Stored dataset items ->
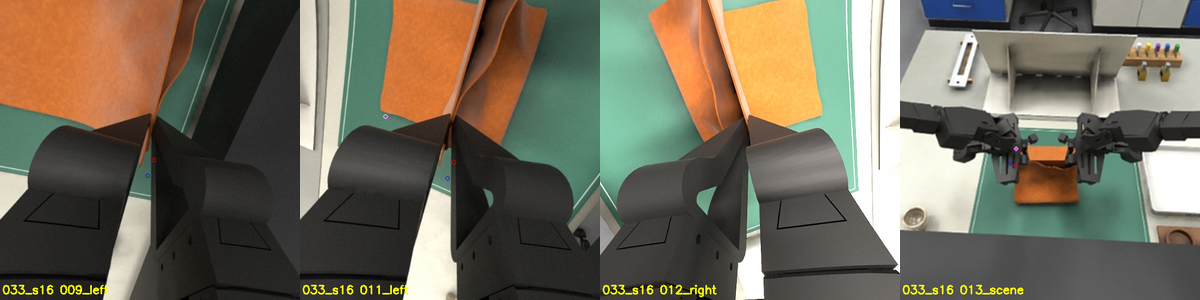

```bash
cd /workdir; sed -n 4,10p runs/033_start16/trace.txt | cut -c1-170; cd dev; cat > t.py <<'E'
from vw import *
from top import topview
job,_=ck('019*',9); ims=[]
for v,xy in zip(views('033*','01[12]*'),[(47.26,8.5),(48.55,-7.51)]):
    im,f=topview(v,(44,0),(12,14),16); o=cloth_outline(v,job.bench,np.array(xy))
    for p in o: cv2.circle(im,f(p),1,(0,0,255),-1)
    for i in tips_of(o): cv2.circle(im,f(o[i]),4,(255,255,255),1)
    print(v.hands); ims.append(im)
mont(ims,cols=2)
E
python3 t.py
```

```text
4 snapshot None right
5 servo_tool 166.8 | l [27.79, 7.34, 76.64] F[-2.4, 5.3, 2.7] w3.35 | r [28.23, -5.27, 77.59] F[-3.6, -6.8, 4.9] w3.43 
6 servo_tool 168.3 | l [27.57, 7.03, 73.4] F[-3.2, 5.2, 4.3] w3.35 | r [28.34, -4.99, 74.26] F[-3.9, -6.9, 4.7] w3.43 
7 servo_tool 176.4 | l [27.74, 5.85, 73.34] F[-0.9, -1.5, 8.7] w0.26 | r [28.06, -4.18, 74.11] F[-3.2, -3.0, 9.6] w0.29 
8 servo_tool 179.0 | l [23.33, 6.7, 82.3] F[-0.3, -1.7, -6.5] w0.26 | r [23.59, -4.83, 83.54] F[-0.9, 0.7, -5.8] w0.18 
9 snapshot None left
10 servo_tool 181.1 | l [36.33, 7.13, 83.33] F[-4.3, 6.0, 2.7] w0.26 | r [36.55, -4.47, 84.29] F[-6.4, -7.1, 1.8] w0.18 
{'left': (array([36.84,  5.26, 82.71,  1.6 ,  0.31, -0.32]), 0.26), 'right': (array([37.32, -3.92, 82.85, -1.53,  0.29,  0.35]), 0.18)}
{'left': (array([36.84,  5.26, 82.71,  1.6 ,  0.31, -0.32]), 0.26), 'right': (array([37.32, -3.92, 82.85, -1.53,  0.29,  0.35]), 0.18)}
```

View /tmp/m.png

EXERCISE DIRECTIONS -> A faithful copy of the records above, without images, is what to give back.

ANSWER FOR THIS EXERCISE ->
```bash
cd /workdir; sed -n 4,10p runs/033_start16/trace.txt | cut -c1-170; cd dev; cat > t.py <<'E'
from vw import *
from top import topview
job,_=ck('019*',9); ims=[]
for v,xy in zip(views('033*','01[12]*'),[(47.26,8.5),(48.55,-7.51)]):
    im,f=topview(v,(44,0),(12,14),16); o=cloth_outline(v,job.bench,np.array(xy))
    for p in o: cv2.circle(im,f(p),1,(0,0,255),-1)
    for i in tips_of(o): cv2.circle(im,f(o[i]),4,(255,255,255),1)
    print(v.hands); ims.append(im)
mont(ims,cols=2)
E
python3 t.py
```

```text
4 snapshot None right
5 servo_tool 166.8 | l [27.79, 7.34, 76.64] F[-2.4, 5.3, 2.7] w3.35 | r [28.23, -5.27, 77.59] F[-3.6, -6.8, 4.9] w3.43 
6 servo_tool 168.3 | l [27.57, 7.03, 73.4] F[-3.2, 5.2, 4.3] w3.35 | r [28.34, -4.99, 74.26] F[-3.9, -6.9, 4.7] w3.43 
7 servo_tool 176.4 | l [27.74, 5.85, 73.34] F[-0.9, -1.5, 8.7] w0.26 | r [28.06, -4.18, 74.11] F[-3.2, -3.0, 9.6] w0.29 
8 servo_tool 179.0 | l [23.33, 6.7, 82.3] F[-0.3, -1.7, -6.5] w0.26 | r [23.59, -4.83, 83.54] F[-0.9, 0.7, -5.8] w0.18 
9 snapshot None left
10 servo_tool 181.1 | l [36.33, 7.13, 83.33] F[-4.3, 6.0, 2.7] w0.26 | r [36.55, -4.47, 84.29] F[-6.4, -7.1, 1.8] w0.18 
{'left': (array([36.84,  5.26, 82.71,  1.6 ,  0.31, -0.32]), 0.26), 'right': (array([37.32, -3.92, 82.85, -1.53,  0.29,  0.35]), 0.18)}
{'left': (array([36.84,  5.26, 82.71,  1.6 ,  0.31, -0.32]), 0.26), 'right': (array([37.32, -3.92, 82.85, -1.53,  0.29,  0.35]), 0.18)}
```

View /tmp/m.png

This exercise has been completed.